WATCH: Astronomers reveal hidden lives of early universe’s ultra-massive galaxies

An international team of astronomers — aided by a Big Island observatory atop Mauna Kea — uncovered multiple evolutionary paths for the universe’s most massive galaxies.

Observations of ultra-massive galaxies, each containing more than 100 billion stars, show that less than 2 billion years after the Big Bang, some already stopped forming stars and lost their dust while others continued forming stars hidden behind thick dust clouds.

Distinguishing truly “dead” galaxies from those still forming stars has long been a challenge because dusty, star-forming galaxies can appear red and inactive — making the discovery of genuinely quiescent systems at such early times especially surprising.

“By combining multi-wavelength observations, we can tell which galaxies truly have limited ongoing star formation and which are still active but heavily hidden by dust,” said University of California, Riverside graduate student and lead author Wenjun Chang in a release about his team’s research. “Our far-infrared and [sub]millimeter measurements allow us to constrain how much dust these early massive galaxies contain.”

The study — led by Chang under the mentorship of University of California, Merced Vice Chancellor for Research, Innovation and Economic Development and physics professor Gillian Wilson — was presented during a media briefing Jan. 5 as part of the 247th meeting of the American Astronomical Society in Phoenix, Ariz.

The findings come from the MAssive Galaxies at z ~ 3 NEar-infrared Survey, or MAGAZ3NE survey. It is a long-running collaboration using spectroscopy and multi-wavelength observations to investigate how the most massive galaxies in the universe formed and evolved.

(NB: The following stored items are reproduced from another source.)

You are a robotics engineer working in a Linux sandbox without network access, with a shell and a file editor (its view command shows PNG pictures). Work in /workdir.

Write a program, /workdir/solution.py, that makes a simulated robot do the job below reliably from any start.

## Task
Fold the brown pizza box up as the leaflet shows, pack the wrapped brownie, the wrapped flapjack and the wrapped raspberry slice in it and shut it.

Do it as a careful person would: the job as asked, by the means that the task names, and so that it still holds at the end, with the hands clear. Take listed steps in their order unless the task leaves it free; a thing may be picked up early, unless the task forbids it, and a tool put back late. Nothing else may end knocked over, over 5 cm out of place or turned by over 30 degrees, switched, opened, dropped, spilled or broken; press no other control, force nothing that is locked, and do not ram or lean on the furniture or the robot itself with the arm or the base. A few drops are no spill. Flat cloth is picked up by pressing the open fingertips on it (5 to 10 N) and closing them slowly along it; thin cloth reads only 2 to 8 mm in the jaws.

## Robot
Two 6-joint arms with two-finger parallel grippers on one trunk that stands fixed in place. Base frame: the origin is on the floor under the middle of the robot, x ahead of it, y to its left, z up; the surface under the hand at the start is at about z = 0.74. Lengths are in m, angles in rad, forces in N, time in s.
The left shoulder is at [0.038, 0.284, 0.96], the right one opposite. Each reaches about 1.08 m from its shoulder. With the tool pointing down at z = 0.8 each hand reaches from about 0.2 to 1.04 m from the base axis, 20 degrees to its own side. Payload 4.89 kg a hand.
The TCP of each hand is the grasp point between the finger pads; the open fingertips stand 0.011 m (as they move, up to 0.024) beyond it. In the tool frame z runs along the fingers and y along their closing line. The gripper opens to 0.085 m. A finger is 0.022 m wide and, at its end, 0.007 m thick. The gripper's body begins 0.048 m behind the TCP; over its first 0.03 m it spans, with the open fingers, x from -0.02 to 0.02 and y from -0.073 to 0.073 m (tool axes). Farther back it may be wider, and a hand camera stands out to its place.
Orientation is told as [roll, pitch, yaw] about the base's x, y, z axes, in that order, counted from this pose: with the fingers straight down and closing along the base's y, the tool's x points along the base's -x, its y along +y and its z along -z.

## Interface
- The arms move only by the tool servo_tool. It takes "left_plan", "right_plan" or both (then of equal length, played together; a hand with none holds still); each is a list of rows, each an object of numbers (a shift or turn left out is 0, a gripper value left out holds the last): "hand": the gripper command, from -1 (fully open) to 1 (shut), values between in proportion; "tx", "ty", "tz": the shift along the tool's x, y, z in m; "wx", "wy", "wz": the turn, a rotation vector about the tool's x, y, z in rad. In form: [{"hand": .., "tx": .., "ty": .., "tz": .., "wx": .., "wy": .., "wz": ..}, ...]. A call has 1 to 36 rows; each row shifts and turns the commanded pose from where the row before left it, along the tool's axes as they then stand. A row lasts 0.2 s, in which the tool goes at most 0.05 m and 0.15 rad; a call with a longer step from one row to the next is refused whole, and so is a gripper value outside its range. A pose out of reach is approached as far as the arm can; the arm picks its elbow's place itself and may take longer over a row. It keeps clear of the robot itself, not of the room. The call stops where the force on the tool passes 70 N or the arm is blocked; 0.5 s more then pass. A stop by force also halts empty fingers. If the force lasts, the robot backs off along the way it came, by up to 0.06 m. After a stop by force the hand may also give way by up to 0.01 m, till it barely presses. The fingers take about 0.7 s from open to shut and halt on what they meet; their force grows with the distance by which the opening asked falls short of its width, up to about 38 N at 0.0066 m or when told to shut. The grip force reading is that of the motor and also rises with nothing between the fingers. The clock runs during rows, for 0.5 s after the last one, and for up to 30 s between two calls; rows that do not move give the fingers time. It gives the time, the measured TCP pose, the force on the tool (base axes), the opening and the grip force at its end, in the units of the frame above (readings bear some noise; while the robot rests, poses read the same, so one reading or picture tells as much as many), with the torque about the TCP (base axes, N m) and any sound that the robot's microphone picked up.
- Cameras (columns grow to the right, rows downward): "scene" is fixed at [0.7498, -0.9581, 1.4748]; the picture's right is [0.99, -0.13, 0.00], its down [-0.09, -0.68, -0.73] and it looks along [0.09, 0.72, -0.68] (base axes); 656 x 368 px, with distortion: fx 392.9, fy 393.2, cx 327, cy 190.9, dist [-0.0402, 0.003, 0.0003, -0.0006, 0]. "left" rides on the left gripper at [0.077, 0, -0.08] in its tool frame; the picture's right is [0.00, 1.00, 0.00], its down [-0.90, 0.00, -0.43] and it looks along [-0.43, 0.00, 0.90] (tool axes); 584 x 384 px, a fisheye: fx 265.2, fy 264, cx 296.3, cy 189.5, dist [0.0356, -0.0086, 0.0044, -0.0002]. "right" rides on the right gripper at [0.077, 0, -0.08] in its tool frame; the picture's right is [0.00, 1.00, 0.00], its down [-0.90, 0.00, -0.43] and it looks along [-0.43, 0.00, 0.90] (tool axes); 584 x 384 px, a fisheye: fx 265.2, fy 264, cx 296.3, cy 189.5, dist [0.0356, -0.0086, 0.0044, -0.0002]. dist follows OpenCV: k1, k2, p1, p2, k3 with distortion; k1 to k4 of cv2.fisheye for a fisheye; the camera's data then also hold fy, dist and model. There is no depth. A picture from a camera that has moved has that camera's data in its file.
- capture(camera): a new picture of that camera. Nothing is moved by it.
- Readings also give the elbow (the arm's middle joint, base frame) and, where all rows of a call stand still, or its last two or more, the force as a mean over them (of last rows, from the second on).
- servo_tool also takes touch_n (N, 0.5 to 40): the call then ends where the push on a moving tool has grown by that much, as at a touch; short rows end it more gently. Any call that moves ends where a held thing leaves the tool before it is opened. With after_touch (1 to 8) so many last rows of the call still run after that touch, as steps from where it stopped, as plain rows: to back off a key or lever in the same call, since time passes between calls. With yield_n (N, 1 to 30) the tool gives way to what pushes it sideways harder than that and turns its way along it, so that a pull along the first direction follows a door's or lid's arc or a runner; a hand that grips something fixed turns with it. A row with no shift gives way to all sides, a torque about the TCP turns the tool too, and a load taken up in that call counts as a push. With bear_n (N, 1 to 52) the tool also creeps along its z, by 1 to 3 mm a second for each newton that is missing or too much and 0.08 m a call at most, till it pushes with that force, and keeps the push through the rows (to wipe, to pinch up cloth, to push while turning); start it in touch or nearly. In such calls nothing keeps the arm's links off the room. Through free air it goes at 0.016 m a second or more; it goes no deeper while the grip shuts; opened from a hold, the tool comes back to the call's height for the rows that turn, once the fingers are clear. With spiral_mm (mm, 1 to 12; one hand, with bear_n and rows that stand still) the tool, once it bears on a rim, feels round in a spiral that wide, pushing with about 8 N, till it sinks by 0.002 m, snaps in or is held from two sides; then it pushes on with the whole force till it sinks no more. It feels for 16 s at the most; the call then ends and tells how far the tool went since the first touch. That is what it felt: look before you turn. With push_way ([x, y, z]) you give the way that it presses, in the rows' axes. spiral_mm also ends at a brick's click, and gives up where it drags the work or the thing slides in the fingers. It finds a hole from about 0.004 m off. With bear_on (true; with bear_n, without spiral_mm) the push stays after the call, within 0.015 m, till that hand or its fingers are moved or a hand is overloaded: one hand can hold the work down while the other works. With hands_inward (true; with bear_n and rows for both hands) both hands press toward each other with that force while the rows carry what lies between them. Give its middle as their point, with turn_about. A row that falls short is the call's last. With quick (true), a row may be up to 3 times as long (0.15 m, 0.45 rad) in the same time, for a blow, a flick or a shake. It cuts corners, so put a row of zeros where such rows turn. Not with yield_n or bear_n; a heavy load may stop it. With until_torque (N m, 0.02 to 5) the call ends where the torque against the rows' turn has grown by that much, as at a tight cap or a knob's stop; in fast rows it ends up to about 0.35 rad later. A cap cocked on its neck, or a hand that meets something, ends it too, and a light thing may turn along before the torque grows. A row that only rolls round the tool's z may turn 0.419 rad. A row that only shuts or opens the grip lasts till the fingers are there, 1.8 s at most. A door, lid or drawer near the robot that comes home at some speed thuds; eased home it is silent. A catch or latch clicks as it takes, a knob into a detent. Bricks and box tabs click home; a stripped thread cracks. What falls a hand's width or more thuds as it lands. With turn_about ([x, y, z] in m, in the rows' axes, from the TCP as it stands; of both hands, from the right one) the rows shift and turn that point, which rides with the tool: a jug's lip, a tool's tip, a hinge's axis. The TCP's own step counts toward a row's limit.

The team used more than 30 nights of the Big Island’s W. M. Keck Observatory spectroscopy obtained through the Multi-Object Spectrograph for Infrared Exploration, or MOSFIRE, instrument. That provided precise redshifts and stellar mass measurements needed to interpret multi-wavelength data.

Combining Keck Observatory optical data with longer-wavelength far-infrared and radio observations from the Atacama Large Millimeter/submillimeter Array, or ALMA, and the Karl G. Jansky Very Large Array enabled the researchers to test whether massive galaxies previously classified as quiescent were truly inactive.

Or were they instead hosting star formation or nuclear activity obscured at optical and near-infrared wavelengths?

“While optical and near-infrared data alone can severely underestimate obscured star formation in dusty massive galaxies, [Atacama Large Millimeter/submillimeter Array] probes far-infrared wavelengths, allowing improved constraints on the nature of these galaxies,” said University of California, Davis researcher Benjamin Forrest in the release.

Forrest played a central role in the development of the MAGAZ3NE survey and its multi-wavelength analysis of ultra-massive galaxies. He also led the proposal that resulted in many of the Atacama Large Millimeter/submillimeter Array observations used in this study.

“What is striking is not just that we can detect hidden activity, but that we see such diversity among galaxies with similar masses at the same epoch,” Wilson said in the release. “That tells us that the shutdown of star formation in the most massive galaxies was neither uniform nor simple, and it places important new constraints on our understanding of galaxy formation and evolution in the early Universe.”

Understanding how massive galaxies stop forming stars is key to explaining why today’s universe looks the way it does.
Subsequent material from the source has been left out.